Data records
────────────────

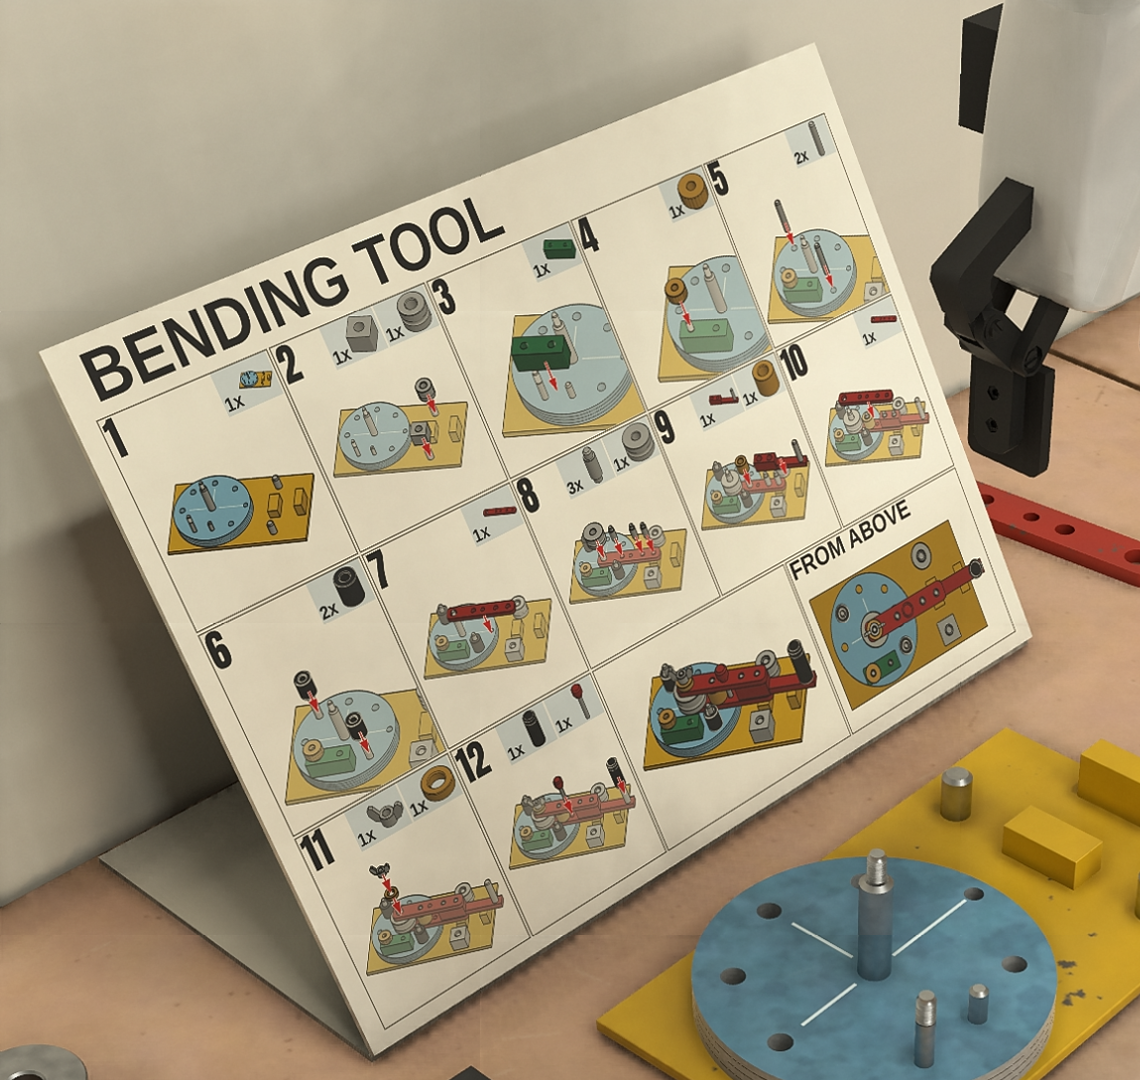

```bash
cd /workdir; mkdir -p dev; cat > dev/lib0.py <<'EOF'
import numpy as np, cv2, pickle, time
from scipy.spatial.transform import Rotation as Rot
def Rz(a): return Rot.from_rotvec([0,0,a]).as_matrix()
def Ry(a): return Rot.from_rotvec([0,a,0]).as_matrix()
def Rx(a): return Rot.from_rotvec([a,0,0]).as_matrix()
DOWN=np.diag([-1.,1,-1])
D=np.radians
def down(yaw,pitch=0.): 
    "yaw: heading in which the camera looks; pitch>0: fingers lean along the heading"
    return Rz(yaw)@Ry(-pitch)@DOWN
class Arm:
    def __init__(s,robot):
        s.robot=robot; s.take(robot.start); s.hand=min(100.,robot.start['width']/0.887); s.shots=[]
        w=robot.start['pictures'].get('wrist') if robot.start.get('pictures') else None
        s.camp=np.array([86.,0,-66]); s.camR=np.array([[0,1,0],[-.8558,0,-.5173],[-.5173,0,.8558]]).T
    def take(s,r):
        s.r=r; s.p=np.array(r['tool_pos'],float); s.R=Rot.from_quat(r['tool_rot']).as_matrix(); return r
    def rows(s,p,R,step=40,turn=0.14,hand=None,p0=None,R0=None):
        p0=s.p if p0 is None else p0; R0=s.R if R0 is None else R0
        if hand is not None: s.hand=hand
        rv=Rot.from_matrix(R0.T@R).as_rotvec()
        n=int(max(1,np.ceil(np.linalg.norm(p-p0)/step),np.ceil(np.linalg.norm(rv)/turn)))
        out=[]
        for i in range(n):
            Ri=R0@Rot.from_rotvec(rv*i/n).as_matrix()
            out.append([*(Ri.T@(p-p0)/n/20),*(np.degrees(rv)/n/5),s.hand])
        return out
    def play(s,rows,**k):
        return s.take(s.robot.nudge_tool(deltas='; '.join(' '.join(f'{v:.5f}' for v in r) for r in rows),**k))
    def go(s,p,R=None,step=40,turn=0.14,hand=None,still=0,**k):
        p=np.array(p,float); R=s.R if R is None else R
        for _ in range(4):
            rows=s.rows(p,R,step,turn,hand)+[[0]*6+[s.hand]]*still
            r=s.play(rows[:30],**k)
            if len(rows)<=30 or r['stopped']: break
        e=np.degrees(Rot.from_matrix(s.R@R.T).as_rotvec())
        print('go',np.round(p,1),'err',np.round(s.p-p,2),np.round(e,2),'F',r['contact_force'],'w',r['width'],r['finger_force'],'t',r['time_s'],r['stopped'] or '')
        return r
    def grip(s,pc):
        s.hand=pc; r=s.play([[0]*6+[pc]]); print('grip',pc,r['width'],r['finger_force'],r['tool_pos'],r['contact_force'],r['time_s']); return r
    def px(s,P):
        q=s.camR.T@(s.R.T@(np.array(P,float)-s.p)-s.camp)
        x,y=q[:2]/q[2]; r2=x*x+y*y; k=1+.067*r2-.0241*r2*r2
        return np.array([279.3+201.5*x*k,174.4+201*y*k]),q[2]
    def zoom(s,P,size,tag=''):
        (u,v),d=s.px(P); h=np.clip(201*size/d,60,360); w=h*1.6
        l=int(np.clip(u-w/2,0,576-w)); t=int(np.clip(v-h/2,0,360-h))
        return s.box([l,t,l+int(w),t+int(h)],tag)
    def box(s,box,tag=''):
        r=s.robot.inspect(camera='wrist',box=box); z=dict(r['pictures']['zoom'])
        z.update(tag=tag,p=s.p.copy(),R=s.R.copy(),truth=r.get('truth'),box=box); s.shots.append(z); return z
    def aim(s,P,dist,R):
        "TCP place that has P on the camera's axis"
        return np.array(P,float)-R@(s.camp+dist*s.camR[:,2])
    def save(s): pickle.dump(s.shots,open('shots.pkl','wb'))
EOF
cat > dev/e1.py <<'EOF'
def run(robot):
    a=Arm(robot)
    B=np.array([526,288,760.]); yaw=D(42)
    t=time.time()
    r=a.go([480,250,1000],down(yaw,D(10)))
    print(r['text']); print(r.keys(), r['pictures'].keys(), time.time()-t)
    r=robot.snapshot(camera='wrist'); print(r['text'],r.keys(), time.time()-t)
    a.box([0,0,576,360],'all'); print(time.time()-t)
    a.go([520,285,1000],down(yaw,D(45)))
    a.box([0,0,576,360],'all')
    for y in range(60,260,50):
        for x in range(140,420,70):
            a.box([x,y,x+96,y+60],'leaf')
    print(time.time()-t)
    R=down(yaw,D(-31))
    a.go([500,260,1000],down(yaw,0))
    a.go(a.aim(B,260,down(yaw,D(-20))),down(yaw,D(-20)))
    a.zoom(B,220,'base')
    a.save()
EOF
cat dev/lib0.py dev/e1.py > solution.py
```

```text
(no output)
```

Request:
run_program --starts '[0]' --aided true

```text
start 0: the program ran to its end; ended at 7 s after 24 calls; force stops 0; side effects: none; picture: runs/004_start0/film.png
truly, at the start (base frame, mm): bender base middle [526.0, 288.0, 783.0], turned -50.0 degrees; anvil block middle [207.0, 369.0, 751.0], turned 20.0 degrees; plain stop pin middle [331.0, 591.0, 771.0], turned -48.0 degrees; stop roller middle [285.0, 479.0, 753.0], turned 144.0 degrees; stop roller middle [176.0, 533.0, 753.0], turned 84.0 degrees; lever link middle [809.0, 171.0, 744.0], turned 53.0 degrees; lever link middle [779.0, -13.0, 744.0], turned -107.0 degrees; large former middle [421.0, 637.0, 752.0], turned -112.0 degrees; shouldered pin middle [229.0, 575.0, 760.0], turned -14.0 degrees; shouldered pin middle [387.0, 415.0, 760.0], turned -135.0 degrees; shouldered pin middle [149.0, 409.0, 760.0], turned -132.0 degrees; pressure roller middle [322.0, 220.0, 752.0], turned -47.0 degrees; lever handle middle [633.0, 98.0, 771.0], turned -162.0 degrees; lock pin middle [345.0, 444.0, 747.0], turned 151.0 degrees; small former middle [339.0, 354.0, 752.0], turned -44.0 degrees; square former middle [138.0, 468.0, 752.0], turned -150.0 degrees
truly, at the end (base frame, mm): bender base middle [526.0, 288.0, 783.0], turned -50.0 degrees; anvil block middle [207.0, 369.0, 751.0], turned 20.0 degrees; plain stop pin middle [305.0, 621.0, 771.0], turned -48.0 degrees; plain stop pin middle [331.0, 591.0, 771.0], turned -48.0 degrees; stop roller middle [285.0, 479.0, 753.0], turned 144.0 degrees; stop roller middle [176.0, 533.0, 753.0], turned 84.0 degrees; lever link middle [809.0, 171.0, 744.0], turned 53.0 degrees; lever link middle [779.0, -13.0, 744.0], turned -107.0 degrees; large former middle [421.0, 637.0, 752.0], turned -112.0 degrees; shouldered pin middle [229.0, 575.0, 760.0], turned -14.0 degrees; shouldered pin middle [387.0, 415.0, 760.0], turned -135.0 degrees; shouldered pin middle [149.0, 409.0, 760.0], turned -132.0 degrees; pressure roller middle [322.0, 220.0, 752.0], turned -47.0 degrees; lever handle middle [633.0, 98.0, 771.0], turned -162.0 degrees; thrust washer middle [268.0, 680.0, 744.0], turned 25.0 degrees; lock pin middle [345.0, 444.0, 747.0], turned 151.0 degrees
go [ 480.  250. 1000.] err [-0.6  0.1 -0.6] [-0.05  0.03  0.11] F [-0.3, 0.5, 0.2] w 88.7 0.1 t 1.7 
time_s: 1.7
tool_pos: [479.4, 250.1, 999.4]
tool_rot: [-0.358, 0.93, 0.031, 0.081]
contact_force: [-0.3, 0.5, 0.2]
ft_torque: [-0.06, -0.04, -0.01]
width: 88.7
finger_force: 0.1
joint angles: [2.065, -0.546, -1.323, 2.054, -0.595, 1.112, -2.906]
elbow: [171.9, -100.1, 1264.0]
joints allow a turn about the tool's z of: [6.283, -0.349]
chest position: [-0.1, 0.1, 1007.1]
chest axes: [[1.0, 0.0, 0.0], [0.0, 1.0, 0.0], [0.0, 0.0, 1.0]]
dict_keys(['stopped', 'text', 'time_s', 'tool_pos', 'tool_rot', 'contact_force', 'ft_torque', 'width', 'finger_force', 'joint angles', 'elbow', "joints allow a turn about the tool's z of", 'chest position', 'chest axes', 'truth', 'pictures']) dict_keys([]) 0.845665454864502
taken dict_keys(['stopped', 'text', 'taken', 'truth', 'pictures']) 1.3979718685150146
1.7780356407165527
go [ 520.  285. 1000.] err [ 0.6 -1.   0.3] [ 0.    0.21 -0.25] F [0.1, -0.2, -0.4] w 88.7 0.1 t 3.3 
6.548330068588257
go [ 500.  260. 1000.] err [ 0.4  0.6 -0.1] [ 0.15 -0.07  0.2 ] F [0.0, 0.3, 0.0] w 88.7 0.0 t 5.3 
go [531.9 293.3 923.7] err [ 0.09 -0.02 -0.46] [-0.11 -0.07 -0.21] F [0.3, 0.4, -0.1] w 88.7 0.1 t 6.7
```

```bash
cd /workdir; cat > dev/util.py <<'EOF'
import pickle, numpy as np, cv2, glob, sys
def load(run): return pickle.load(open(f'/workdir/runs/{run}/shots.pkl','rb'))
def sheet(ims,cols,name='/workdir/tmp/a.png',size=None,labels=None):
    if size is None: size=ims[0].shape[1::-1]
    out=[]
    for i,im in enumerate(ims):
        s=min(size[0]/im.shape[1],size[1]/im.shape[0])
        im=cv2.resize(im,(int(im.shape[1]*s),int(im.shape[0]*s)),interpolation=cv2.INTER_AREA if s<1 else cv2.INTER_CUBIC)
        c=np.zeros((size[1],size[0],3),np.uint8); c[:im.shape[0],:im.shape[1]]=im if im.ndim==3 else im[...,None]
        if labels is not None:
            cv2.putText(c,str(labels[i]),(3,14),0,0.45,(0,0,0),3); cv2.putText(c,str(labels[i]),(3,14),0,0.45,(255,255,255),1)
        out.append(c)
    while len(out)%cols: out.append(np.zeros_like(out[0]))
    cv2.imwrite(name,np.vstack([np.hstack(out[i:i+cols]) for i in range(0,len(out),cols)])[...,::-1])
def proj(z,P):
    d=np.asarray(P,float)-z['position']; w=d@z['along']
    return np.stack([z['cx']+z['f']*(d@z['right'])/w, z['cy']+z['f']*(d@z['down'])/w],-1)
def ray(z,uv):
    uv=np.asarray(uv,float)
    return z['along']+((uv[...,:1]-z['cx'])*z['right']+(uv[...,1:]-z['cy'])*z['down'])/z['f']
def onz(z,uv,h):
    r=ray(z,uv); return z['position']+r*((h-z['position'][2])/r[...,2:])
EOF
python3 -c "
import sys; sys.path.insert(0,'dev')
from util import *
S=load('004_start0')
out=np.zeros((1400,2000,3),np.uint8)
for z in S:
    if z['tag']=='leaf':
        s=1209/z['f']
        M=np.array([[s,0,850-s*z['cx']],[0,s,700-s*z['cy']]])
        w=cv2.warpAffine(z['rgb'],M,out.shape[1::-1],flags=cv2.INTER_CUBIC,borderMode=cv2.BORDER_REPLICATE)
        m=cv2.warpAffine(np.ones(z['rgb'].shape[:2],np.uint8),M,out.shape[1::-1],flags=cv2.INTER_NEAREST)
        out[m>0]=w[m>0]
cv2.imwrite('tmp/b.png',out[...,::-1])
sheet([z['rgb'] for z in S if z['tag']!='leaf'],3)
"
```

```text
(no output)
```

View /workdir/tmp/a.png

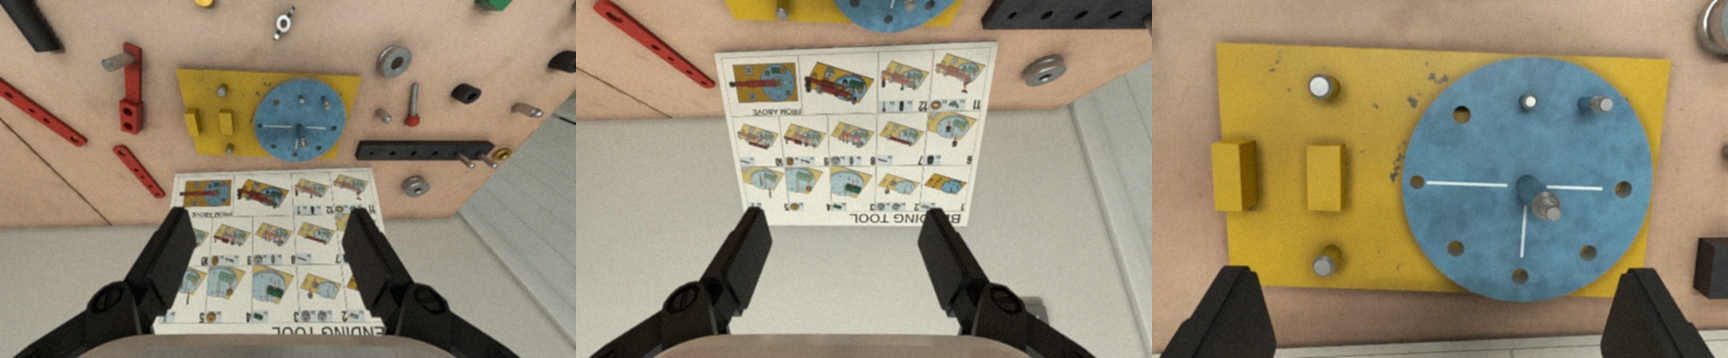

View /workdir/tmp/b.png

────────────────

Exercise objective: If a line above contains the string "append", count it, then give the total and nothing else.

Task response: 4